We are working with them and 5 other nations to
diffuse this threat.

The Iraq threat started over a decade ago and
diplomacy failed. Maybe after ten years of diplomacy
we will go to war with Iran or North Korea. Lets hope
we don't have to.
Iraq was estimated to be 6 months or less away from
producing nuclear weapons once the sanctions were
lifted.

2) Are you saying we should try not to upset the
Islamic extremists? Maybe if we're nice and do as they
say they'll leave us alone? Didn't Spain prove that
theory wrong?

3)
It's well known we were playing both sides. As long as
they fought each other they wouldn't be a threat to
anyone else. Every time a side showed signs of winning
we would help the other side. Remember Iran-Contra?

Here's a more detailed story:
http://www.washingtonpost.com/ac2/wp-dyn?pagename=article&node=&contentId=A52241-2002Dec29&notFound=true

When the Iran-Iraq war began in September 1980, with
an Iraqi attack across the Shatt al Arab waterway that
leads to the Persian Gulf, the United States was a
bystander. The United States did not have diplomatic
relations with either Baghdad or Tehran. U.S.
officials had almost as little sympathy for Hussein's
dictatorial brand of Arab nationalism as for the
Islamic fundamentalism espoused by Iran's Ayatollah
Ruhollah Khomeini. As long as the two countries fought
their way to a stalemate, nobody in Washington was
disposed to intervene. 

By the summer of 1982, however, the strategic picture
had changed dramatically. After its initial gains,
Iraq was on the defensive, and Iranian troops had
advanced to within a few miles of Basra, Iraq's second
largest city. U.S. intelligence information suggested
the Iranians might achieve a breakthrough on the Basra
front, destabilizing Kuwait, the Gulf states, and even
Saudi Arabia, thereby threatening U.S. oil supplies. 

"You have to understand the geostrategic context,
which was very different from where we are now," said
Howard Teicher, a former National Security Council
official, who worked on Iraqi policy during the Reagan
administration. "Realpolitik dictated that we act to
prevent the situation from getting worse." 
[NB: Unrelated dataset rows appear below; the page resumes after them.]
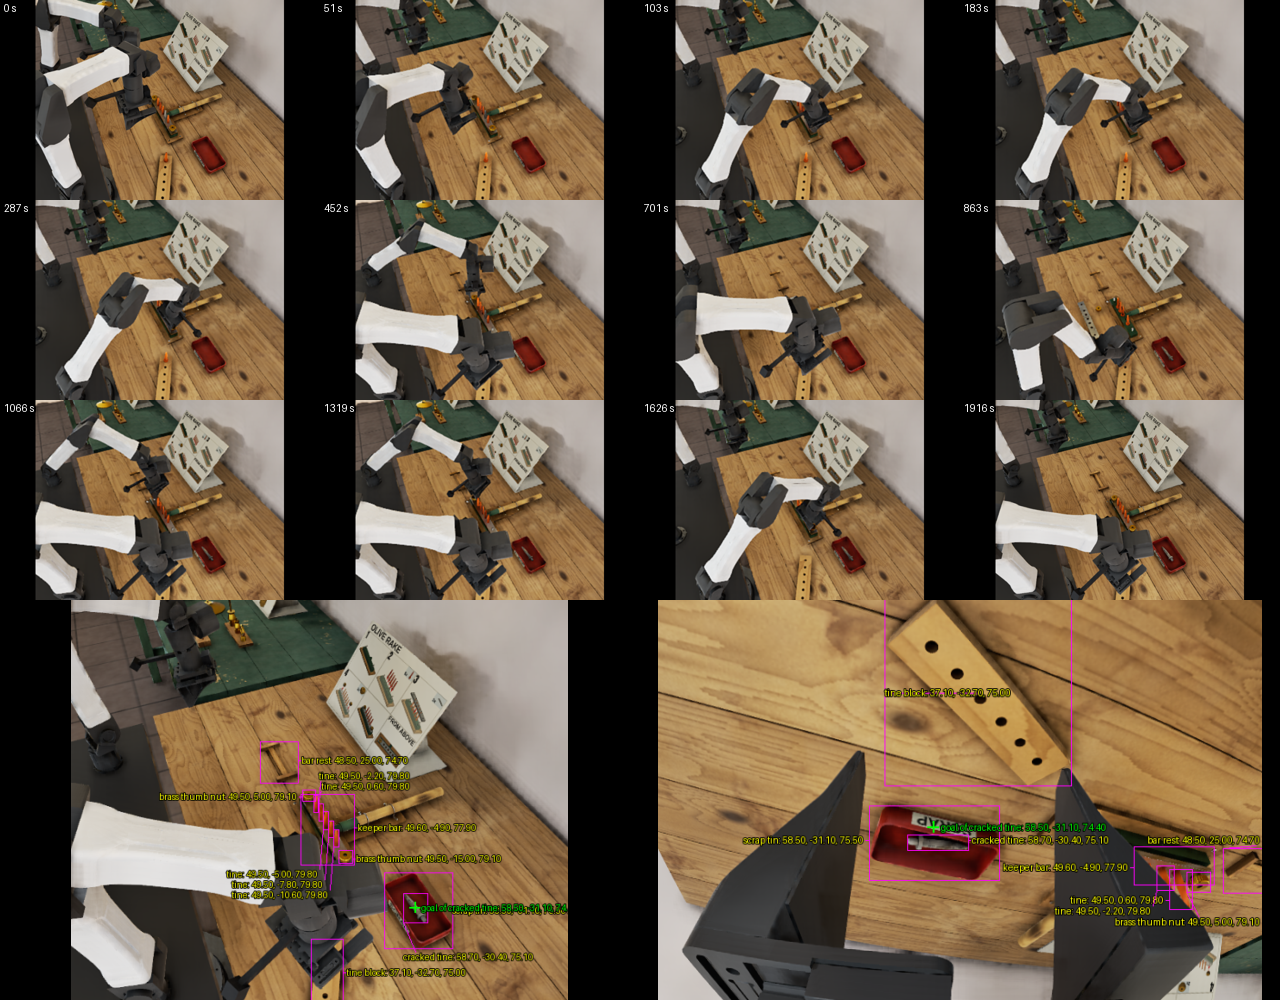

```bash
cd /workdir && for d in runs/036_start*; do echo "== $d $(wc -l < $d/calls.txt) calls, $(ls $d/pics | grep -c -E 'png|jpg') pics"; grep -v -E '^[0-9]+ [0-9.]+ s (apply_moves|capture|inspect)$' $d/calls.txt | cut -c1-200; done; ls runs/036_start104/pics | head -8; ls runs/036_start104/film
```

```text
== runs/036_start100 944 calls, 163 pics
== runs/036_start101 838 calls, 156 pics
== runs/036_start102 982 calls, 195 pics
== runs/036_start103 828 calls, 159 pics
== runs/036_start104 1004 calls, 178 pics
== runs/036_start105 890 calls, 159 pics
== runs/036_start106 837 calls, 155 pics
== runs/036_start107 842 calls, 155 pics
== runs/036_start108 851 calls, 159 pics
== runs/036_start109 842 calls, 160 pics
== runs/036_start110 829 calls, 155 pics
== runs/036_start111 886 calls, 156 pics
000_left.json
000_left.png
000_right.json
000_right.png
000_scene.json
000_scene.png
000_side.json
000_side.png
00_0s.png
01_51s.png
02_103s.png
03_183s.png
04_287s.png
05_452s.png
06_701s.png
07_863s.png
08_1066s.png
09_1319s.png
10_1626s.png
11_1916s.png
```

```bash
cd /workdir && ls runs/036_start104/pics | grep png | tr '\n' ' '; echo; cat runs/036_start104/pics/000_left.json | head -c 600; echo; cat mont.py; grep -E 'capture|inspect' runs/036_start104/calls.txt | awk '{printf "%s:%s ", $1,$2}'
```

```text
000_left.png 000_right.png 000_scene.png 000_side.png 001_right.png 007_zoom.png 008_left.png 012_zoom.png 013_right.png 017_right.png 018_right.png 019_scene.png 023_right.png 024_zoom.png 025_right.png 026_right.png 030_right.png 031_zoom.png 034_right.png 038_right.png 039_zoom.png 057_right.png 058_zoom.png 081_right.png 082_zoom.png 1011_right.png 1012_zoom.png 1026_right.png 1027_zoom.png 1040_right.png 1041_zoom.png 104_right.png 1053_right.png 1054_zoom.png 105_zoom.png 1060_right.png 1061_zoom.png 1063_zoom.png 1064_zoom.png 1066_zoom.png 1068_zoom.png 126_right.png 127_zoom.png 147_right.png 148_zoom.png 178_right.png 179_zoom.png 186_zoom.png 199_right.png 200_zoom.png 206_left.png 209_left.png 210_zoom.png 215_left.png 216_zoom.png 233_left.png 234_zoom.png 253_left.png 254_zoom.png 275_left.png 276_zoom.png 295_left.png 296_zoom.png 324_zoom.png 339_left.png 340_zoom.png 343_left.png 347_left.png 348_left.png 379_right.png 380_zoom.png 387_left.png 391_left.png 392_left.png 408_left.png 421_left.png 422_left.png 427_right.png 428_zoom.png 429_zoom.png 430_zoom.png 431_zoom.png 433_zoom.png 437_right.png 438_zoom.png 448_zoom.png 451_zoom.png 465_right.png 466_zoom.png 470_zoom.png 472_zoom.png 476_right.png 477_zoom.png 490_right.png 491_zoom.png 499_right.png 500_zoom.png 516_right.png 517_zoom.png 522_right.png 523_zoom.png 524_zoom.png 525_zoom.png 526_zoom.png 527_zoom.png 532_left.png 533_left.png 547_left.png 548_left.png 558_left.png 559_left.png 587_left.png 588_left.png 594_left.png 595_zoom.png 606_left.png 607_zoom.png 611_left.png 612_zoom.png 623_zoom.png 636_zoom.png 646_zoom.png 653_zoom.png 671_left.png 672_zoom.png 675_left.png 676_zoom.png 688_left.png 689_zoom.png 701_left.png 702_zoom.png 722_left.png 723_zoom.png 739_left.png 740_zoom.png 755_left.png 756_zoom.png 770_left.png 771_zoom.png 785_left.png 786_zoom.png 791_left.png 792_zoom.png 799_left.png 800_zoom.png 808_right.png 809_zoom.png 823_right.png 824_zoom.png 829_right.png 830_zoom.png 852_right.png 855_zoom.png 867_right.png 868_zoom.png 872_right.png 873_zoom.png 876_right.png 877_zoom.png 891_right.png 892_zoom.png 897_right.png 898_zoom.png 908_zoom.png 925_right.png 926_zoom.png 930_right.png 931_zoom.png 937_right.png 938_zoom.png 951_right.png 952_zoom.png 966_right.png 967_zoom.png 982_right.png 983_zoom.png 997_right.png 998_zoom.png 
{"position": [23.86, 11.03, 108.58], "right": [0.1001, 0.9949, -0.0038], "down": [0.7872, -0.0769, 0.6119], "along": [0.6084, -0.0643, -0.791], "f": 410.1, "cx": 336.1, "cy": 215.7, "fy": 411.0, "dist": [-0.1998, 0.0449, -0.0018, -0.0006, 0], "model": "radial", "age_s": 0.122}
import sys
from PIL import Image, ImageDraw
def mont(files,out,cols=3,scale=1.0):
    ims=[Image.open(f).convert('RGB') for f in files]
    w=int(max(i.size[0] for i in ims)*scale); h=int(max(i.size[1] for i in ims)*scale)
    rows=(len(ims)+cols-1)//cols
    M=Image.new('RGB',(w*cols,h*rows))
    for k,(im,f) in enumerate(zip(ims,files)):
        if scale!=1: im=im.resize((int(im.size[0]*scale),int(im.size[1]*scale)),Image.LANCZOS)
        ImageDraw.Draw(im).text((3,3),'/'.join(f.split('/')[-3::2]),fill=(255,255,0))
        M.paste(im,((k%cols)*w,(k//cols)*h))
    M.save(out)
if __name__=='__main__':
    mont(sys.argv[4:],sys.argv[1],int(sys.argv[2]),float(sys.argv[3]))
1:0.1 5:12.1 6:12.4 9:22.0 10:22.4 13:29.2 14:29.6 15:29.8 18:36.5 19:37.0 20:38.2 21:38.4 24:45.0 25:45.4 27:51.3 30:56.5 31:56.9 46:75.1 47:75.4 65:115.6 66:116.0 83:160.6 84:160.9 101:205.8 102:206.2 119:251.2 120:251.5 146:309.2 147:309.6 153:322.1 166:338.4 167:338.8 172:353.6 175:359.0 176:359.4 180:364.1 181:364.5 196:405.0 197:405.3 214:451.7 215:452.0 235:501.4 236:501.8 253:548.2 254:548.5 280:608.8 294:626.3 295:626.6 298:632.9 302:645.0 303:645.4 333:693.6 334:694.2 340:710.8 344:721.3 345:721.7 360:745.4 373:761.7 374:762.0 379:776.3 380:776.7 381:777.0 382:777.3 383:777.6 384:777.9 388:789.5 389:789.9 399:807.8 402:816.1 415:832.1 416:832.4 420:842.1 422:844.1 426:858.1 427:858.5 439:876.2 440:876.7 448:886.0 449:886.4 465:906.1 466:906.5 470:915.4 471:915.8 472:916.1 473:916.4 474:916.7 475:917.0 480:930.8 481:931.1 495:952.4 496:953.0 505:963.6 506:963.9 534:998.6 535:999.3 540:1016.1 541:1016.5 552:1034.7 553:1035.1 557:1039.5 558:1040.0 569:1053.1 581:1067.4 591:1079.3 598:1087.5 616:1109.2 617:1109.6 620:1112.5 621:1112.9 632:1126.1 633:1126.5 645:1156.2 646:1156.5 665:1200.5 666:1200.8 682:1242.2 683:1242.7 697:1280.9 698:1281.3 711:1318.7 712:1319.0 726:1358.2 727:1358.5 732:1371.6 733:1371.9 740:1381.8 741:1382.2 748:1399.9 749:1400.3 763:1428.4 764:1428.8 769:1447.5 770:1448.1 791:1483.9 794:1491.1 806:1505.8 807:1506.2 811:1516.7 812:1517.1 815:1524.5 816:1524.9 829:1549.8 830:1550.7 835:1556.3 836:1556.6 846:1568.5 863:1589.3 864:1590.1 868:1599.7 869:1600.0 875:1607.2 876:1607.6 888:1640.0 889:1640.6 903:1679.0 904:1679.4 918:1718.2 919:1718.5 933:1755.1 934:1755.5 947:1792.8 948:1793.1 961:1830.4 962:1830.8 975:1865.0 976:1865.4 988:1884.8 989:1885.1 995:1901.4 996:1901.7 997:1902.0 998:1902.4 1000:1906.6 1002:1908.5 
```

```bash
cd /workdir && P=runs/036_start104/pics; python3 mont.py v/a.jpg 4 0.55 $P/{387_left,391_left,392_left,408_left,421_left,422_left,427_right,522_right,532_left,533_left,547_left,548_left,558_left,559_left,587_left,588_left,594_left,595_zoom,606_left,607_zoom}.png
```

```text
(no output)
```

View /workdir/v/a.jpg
To prevent an Iraqi collapse, the Reagan
administration supplied battlefield intelligence on
Iranian troop buildups to the Iraqis, sometimes
through third parties such as Saudi Arabia. The U.S.
tilt toward Iraq was enshrined in National Security
Decision Directive 114 of Nov. 26, 1983, one of the
few important Reagan era foreign policy decisions that
still remains classified. According to former U.S.
officials, the directive stated that the United States
would do "whatever was necessary and legal" to prevent
Iraq from losing the war with Iran. 

The presidential directive was issued amid a flurry of
reports that Iraqi forces were using chemical weapons
in their attempts to hold back the Iranians. In
principle, Washington was strongly opposed to chemical
warfare, a practice outlawed by the 1925 Geneva
Protocol. In practice, U.S. condemnation of Iraqi use
of chemical weapons ranked relatively low on the scale
of administration priorities, particularly compared
with the all-important goal of preventing an Iranian
victory. 

Thus, on Nov. 1, 1983, a senior State Department
official, Jonathan T. Howe, told Secretary of State
George P. Shultz that intelligence reports showed that
Iraqi troops were resorting to "almost daily use of
CW" against the Iranians. But the Reagan
administration had already committed itself to a
large-scale diplomatic and political overture to
Baghdad, culminating in several visits by the
president's recently appointed special envoy to the
Middle East, Donald H. Rumsfeld. 

Secret talking points prepared for the first Rumsfeld
visit to Baghdad enshrined some of the language from
NSDD 114, including the statement that the United
States would regard "any major reversal of Iraq's
fortunes as a strategic defeat for the West." When
Rumsfeld finally met with Hussein on Dec. 20, he told
the Iraqi leader that Washington was ready for a
resumption of full diplomatic relations, according to
a State Department report of the conversation. Iraqi
leaders later described themselves as "extremely
pleased" with the Rumsfeld visit, which had "elevated
U.S.-Iraqi relations to a new level." 

In a September interview with CNN, Rumsfeld said he
"cautioned" Hussein about the use of chemical weapons,
a claim at odds with declassified State Department
notes of his 90-minute meeting with the Iraqi leader.
A Pentagon spokesman, Brian Whitman, now says that
Rumsfeld raised the issue not with Hussein, but with
Iraqi foreign minister Tariq Aziz. The State
Department notes show that he mentioned it largely in
passing as one of several matters that "inhibited"
U.S. efforts to assist Iraq. 

Rumsfeld has also said he had "nothing to do" with
helping Iraq in its war against Iran. Although former
U.S. officials agree that Rumsfeld was not one of the
architects of the Reagan administration's tilt toward
Iraq -- he was a private citizen when he was appointed
Middle East envoy -- the documents show that his
visits to Baghdad led to closer U.S.-Iraqi cooperation
on a wide variety of fronts. Washington was willing to
resume diplomatic relations immediately, but Hussein
insisted on delaying such a step until the following
year. 

As part of its opening to Baghdad, the Reagan
administration removed Iraq from the State Department
terrorism list in February 1982, despite heated
objections from Congress. Without such a move, Teicher
says, it would have been "impossible to take even the
modest steps we were contemplating" to channel
assistance to Baghdad. Iraq -- along with Syria, Libya
and South Yemen -- was one of four original countries
on the list, which was first drawn up in 1979. 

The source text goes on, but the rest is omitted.